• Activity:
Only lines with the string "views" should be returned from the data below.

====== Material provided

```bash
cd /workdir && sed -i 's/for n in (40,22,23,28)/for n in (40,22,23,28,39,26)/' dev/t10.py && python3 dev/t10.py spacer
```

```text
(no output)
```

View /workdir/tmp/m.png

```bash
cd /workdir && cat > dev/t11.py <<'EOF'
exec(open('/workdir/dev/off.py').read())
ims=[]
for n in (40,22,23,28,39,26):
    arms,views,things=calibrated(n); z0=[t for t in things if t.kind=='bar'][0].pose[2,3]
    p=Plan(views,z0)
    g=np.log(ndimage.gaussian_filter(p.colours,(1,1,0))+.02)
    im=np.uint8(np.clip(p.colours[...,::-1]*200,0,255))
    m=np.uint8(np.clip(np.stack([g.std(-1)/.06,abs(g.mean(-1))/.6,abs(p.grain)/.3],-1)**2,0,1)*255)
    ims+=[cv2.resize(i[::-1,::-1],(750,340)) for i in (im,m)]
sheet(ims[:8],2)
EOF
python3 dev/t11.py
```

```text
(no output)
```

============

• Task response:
    arms,views,things=calibrated(n); z0=[t for t in things if t.kind=='bar'][0].pose[2,3]
    p=Plan(views,z0)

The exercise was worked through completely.